Да, господин Гернет, я могу тебе сказать, кто ты такой. Подожди, только раньше я придумаю, как тебя по заслугам назвать. Трудно даже подобрать слово для такого фарисея, как ты… «Мы — здешние дворяне — люди либеральных взглядов. Мы понимаем: в конечном итоге то, что выгодно крестьянину, выгодно и нам… В свое время и в той мере, в какой это нужно, мы сделаем все, чтобы облегчить участь крестьянина…» А через пять лет появился когриский кузнец Тоомас Куузик — мы с Эллой ездили тогда в Мерикюла, и меня не было в Петербурге целую неделю, — так что он застал меня дома только в последний вечер. По его убитому виду я сразу понял: случилось что-то непоправимое. Потом мы с Эллой стояли на борту хийуского баркаса, очень напоминавшего тот, что вез меня когда-то из Таллина в Ваэмла. Баркас стоял у набережной Васильевского острова, неподалеку от Николаевского моста, крутом сверкала вода в лучах июльского вечернего солнца… Вдруг могучая река и город с его гранитной набережной, дворцами и куполами — все стало исчезать, я схватил Эллу за руку (в общественном месте никогда этого не делаю) просто для того, чтобы хотя бы она никуда не исчезла. Не исчезла от всего того, что говорили нам отчаявшиеся люди — мужчины, сжимавшие зубы, почти бессловесные старики, бледные женщины с тусклыми или сверкающими глазами, навзрыд плачущие дети… За порывами ветра и плеском воды их рассказ звучал отрывочно и рассеянно, будто его и не было. — Не кто иной, как ты, вынудил их бежать, ты приказал разрушить их жилища… Это происходило в Эстонии в 1868 году…
— Как же это случилось?
— Ернет затребовал солдат…
— Двести человек…
— Солдатам приказ дали. Да они ничего и не спрашивали…
— С понедельника принялись, и к субботе сровняли с землей… Большинство-то ломало, остальные рядом стояли с ружьями и глядели, чтобы мы не вздумали помешать…
— Тридцать три дома со всеми хлевами и амбарами…

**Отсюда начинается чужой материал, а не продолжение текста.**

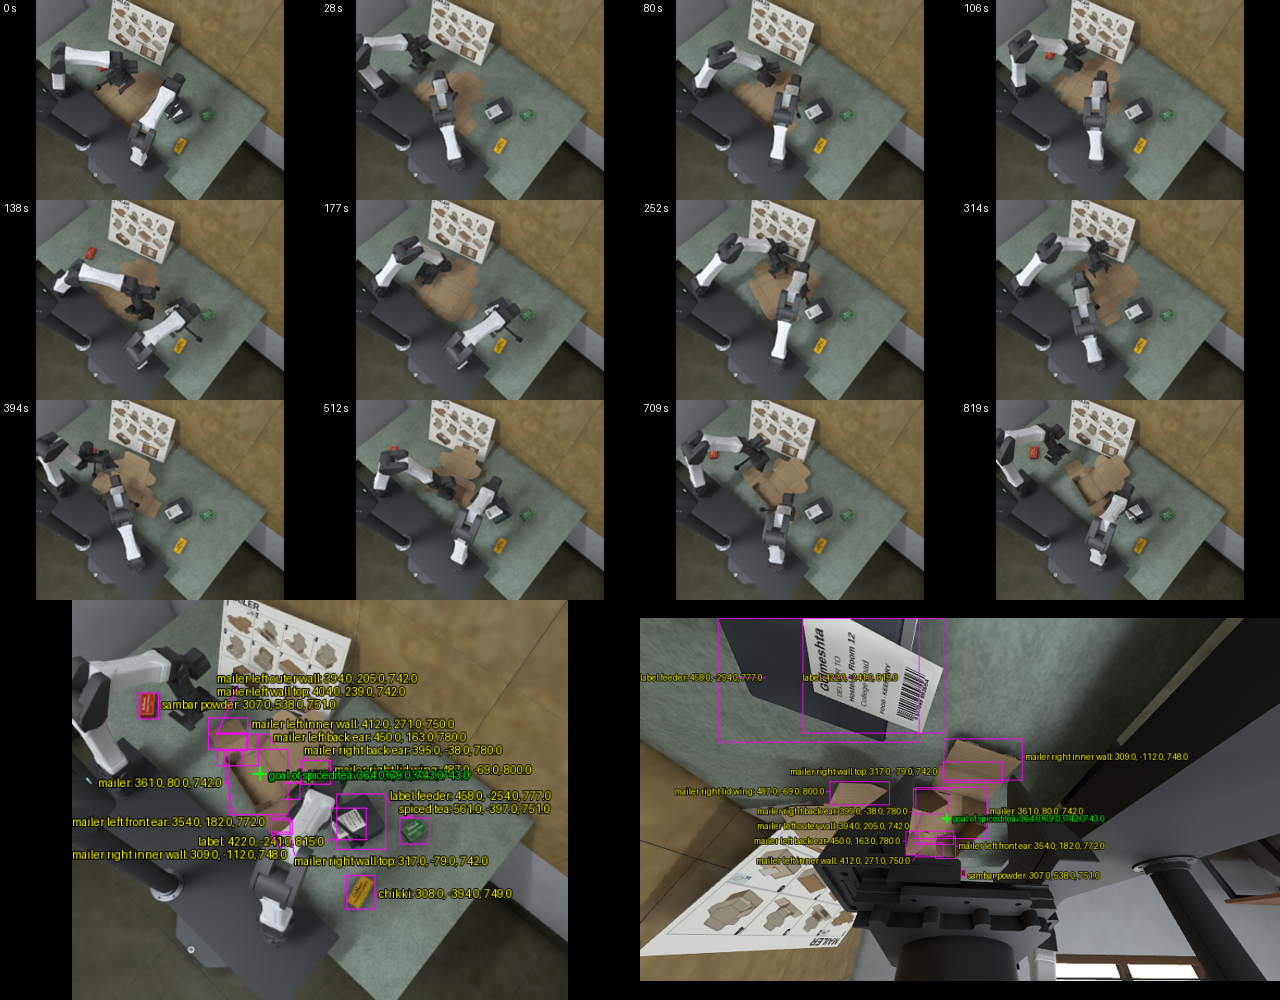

— Но за что?! За что — я вас спрашиваю?!
— Мы, мол, мешаем по-новому поля обрабатывать…
— Ну а где же он хотел поселить вас?
— На болотине, в трясине…
— В болотной топи.
— Так что же, разобрали и бревна туда отвезли?
— Того не бывало…
— Это и было последнее, что…
— Ернет заявил: все, мол, мызе принадлежит.
— За то, что мы отказались сами рушить свои дома…
— Солдаты отвезли балки к ямам, где уголья жгут.
— Ернет наши дома на уголья пустил.
— А уголья продал в Таллин.
— Полбаржи углей…
— А вы — где же поселились?
— Мы построили на своей земле шалаши из хвороста…
— А Ернет велел их раскидать…
— И тогда мы ушли на этом баркасе.
— Мы хочим дальше двинуться, на Ставрополь, да нас здесь на берег не пущают.
— А теперича министр велит нам ехать обратно к Ернету!